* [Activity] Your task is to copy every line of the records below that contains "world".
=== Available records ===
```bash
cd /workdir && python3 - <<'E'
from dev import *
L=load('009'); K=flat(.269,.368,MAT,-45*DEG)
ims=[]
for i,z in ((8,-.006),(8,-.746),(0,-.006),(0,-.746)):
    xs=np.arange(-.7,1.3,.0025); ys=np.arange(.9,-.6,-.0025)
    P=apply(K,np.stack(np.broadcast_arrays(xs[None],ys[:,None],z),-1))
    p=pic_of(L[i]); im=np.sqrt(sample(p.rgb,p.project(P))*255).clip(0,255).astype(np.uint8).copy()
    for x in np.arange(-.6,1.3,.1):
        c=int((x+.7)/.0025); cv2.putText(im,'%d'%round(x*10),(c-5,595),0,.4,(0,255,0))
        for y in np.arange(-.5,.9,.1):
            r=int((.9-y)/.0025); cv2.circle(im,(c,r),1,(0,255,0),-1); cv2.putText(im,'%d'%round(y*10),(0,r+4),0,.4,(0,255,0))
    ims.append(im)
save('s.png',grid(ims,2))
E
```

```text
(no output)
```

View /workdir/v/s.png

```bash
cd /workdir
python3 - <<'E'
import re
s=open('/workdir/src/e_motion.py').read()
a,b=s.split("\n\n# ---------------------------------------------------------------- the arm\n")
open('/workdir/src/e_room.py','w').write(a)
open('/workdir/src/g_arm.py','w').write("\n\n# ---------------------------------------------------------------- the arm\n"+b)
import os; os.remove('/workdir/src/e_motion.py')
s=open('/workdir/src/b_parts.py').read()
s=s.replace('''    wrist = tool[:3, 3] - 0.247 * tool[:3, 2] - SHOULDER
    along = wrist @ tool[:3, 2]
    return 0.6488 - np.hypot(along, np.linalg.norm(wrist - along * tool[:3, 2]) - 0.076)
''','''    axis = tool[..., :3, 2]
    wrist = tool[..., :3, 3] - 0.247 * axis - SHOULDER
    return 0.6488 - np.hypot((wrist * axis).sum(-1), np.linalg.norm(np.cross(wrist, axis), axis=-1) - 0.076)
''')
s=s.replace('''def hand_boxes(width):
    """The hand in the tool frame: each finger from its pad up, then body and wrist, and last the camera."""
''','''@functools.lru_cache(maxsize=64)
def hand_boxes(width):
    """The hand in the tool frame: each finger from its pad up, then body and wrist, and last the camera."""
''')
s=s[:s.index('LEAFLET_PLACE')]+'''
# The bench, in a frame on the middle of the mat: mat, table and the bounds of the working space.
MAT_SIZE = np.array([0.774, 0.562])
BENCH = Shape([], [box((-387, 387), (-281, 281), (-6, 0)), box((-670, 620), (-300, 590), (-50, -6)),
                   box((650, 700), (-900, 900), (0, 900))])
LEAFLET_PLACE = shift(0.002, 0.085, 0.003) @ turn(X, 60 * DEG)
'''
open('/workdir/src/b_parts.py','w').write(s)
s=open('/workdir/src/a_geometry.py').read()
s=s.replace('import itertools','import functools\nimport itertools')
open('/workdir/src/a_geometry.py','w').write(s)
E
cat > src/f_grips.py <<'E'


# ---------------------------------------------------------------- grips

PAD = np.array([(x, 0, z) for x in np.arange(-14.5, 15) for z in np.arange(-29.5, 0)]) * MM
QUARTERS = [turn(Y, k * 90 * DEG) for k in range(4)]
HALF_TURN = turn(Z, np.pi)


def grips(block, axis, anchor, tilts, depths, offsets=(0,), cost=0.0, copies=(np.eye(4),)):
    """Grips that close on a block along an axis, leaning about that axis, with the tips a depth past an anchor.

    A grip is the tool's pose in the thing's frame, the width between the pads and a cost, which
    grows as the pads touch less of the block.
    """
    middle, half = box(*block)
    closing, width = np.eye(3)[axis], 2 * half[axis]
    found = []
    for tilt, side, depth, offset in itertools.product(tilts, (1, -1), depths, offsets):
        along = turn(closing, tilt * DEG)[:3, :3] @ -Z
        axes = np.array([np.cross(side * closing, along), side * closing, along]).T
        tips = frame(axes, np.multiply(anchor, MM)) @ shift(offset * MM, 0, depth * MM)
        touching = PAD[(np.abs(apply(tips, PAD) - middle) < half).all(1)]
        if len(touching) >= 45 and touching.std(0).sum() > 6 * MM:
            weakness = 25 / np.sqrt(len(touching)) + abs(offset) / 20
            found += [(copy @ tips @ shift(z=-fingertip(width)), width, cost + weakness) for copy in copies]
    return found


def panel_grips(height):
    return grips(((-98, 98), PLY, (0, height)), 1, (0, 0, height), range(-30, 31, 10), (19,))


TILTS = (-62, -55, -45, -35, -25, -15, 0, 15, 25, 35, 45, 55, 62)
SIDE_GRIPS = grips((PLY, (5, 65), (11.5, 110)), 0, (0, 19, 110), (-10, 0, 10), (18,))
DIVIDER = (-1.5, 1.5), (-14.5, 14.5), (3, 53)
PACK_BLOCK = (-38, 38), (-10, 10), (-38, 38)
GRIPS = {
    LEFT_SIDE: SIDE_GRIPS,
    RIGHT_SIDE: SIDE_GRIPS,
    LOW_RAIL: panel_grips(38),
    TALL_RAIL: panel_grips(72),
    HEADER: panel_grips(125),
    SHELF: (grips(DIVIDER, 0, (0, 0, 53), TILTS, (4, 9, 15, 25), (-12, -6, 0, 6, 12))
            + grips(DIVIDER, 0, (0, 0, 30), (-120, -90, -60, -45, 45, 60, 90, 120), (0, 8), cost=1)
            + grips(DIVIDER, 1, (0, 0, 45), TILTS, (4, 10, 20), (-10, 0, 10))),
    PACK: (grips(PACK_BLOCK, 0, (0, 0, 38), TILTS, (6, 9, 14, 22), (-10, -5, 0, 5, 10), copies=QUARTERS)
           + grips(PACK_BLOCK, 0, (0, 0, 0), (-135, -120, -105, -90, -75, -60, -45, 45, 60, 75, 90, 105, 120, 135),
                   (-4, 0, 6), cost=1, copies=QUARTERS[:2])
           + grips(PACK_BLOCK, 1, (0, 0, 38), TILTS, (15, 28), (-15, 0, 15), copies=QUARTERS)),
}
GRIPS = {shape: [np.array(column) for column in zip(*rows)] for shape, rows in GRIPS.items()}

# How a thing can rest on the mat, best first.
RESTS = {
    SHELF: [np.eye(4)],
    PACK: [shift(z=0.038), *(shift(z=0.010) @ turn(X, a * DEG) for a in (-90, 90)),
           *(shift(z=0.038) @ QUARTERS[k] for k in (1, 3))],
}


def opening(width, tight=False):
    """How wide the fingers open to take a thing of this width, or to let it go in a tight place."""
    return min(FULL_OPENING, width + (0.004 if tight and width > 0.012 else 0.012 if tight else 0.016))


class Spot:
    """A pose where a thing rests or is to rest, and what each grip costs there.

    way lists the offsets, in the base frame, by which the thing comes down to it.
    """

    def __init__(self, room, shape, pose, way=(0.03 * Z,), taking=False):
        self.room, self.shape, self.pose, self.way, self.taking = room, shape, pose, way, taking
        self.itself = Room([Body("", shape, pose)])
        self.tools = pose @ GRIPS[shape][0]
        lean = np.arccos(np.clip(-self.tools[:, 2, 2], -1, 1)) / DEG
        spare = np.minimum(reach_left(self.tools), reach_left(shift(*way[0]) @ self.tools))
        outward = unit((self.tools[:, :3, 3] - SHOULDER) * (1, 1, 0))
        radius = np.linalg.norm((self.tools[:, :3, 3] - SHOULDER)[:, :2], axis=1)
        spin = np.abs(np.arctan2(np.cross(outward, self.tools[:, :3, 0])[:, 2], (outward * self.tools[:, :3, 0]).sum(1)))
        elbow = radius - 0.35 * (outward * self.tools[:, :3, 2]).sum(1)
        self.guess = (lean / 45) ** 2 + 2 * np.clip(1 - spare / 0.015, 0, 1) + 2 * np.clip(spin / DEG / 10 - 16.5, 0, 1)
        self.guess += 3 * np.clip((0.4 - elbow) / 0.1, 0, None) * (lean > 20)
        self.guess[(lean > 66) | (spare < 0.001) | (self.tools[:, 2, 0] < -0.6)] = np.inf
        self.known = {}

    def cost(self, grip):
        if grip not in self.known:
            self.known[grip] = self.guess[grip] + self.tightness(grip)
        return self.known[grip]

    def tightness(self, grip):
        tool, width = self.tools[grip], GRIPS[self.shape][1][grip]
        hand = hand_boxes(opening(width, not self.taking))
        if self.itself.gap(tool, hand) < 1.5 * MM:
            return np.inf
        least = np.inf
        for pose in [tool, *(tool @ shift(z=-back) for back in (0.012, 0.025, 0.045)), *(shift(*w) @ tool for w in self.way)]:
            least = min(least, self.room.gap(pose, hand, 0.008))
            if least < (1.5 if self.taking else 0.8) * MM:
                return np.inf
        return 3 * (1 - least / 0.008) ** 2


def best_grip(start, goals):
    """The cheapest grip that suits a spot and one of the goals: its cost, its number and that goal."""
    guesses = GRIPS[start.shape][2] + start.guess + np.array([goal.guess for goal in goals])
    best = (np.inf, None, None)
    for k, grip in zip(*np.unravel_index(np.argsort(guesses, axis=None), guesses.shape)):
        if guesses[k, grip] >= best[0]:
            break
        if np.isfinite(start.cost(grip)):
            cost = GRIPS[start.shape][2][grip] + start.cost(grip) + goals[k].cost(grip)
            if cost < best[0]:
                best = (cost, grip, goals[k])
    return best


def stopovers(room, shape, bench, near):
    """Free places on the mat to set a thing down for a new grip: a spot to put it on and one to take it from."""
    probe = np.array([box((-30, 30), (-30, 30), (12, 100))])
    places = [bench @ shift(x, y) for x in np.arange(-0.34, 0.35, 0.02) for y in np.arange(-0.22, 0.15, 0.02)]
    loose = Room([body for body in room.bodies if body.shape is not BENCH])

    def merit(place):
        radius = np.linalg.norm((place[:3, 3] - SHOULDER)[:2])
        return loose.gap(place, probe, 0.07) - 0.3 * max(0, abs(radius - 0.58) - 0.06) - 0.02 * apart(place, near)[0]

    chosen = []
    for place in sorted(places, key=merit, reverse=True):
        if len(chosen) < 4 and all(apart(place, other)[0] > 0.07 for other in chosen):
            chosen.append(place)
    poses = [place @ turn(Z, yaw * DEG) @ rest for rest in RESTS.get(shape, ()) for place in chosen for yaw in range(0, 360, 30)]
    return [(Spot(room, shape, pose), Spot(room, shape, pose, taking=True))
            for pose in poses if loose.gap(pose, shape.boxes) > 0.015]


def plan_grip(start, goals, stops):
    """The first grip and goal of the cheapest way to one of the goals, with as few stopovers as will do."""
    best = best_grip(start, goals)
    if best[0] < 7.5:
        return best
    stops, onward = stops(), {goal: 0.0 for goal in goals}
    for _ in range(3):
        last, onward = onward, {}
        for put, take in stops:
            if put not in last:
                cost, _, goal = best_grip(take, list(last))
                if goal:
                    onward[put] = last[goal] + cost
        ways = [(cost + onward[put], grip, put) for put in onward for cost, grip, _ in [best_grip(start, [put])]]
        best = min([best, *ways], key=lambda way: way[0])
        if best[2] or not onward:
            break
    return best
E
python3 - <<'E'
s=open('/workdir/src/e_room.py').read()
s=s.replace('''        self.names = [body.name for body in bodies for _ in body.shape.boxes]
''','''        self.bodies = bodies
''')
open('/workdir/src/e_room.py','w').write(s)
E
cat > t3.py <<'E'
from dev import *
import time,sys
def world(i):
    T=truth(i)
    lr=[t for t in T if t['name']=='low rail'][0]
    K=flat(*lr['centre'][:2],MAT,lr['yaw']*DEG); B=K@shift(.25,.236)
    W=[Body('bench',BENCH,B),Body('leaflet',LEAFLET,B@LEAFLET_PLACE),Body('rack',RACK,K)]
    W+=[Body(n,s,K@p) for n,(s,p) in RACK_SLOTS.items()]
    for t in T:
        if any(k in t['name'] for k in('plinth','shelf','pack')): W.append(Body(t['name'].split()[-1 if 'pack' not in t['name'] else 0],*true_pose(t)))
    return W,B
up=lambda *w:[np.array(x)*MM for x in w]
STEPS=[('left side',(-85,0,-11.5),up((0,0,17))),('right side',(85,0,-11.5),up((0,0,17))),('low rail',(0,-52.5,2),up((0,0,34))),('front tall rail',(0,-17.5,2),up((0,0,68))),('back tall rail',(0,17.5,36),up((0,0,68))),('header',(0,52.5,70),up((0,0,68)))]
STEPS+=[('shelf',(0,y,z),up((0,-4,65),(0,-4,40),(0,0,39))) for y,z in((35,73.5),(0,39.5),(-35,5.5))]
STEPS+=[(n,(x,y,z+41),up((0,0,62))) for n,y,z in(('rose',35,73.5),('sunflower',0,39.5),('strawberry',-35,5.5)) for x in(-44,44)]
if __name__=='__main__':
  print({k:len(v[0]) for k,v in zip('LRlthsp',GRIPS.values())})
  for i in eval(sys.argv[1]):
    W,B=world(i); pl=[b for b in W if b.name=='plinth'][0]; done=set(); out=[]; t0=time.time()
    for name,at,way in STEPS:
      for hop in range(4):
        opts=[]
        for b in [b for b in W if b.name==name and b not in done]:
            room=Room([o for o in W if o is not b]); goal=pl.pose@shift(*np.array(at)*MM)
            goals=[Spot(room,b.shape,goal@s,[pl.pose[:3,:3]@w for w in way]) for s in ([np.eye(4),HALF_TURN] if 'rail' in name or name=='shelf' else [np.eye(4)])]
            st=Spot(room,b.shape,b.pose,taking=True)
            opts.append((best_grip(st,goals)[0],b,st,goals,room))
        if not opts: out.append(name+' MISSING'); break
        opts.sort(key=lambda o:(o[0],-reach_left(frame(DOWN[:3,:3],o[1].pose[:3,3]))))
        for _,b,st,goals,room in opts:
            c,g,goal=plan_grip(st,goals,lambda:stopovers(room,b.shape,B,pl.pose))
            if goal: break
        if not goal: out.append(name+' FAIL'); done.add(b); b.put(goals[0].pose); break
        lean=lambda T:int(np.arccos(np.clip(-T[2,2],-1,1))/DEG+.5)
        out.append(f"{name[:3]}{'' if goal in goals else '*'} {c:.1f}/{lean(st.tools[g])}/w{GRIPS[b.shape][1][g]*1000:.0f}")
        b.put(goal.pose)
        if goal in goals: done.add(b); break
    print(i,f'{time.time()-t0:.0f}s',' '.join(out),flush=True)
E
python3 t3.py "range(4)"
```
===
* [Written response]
def world(i):
    W,B=world(i); pl=[b for b in W if b.name=='plinth'][0]; done=set(); out=[]; t0=time.time()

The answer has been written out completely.